J’ai la conviction que ça ne prend pas forcément plus de temps de travailler en TDD. On est sensiblement sur la même longueur, parfois même plus rapide parce que ça nous guide. On est très loin du laïus “c’est une perte de temps”, surtout lorsque l’on regarde sur différents horizons de temps.

Il n’y a d’ailleurs pas que le temps qui entre en jeu, d’autres bénéfices gravitent autour de l’écriture des tests et de la pratique du TDD. Pour étayer mes affirmations, j’ai envie d’en parler à travers plusieurs prismes.

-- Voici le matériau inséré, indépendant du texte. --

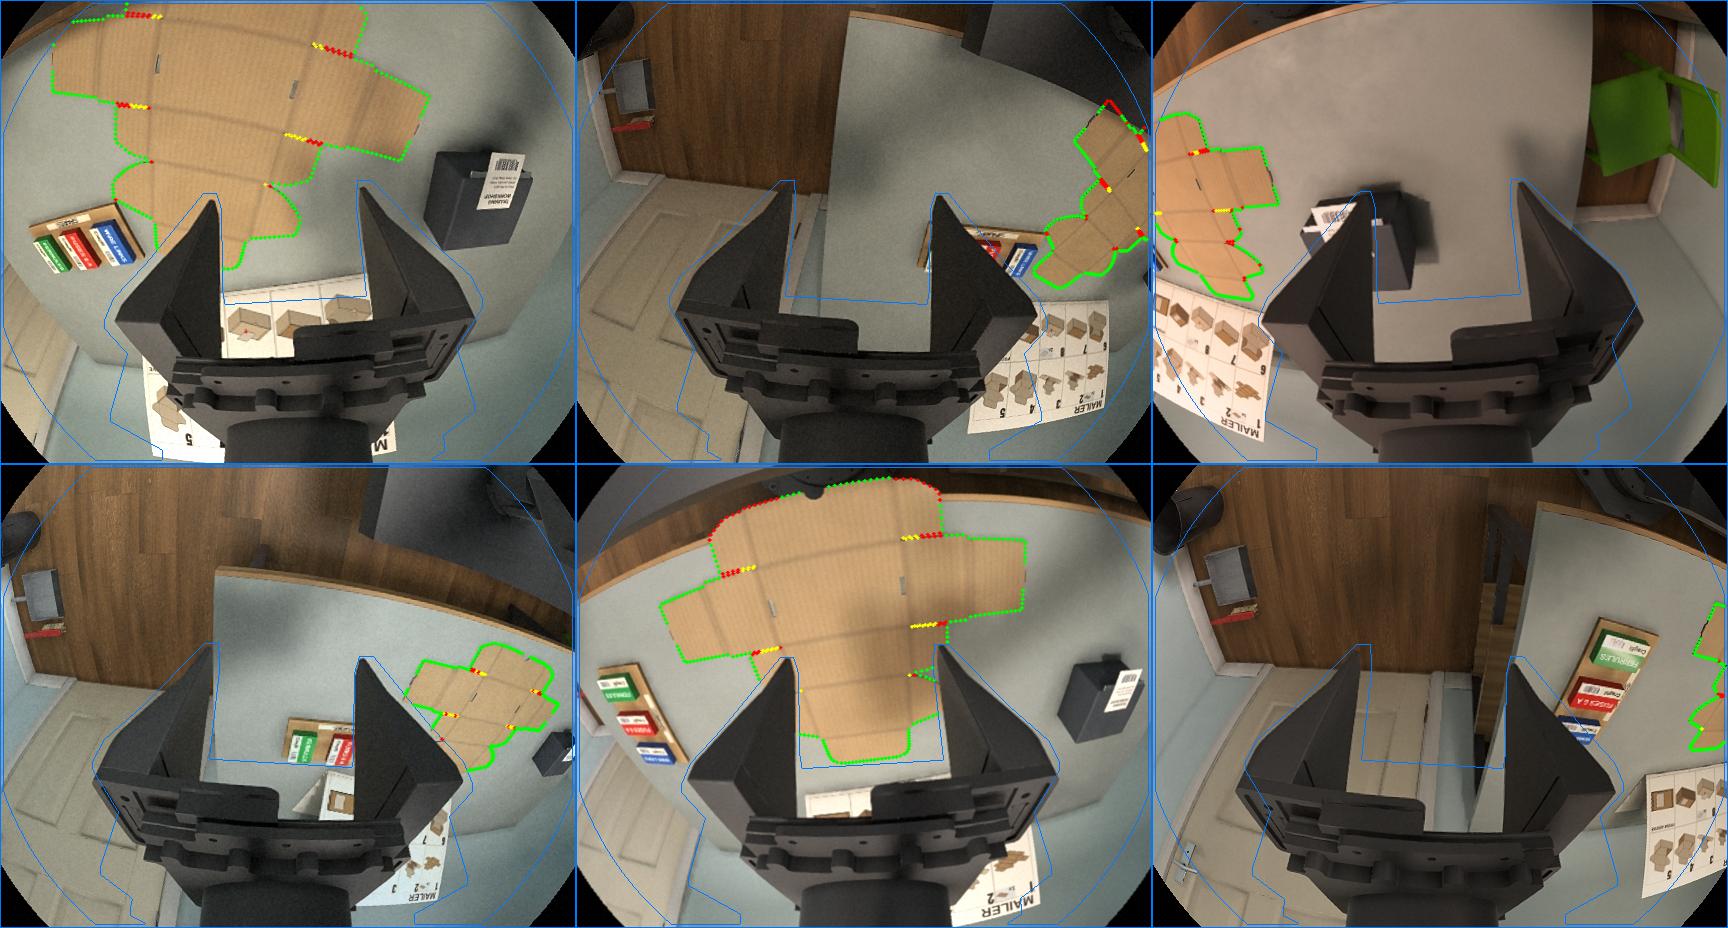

J’ai une mauvaise utilisation du TDD

Pour le premier prisme, je prends un développeur qui pratique le TDD mais qui l’utilise mal, qui ne le maîtrise pas. Je commence par ce postulat parce que c’est sûrement là qu’il y a le plus de confusion et de mécompréhension. Les personnes qui ne maîtrisent pas l’art de tester et du TDD se forgent un avis sur la base d’une expérience incomplète.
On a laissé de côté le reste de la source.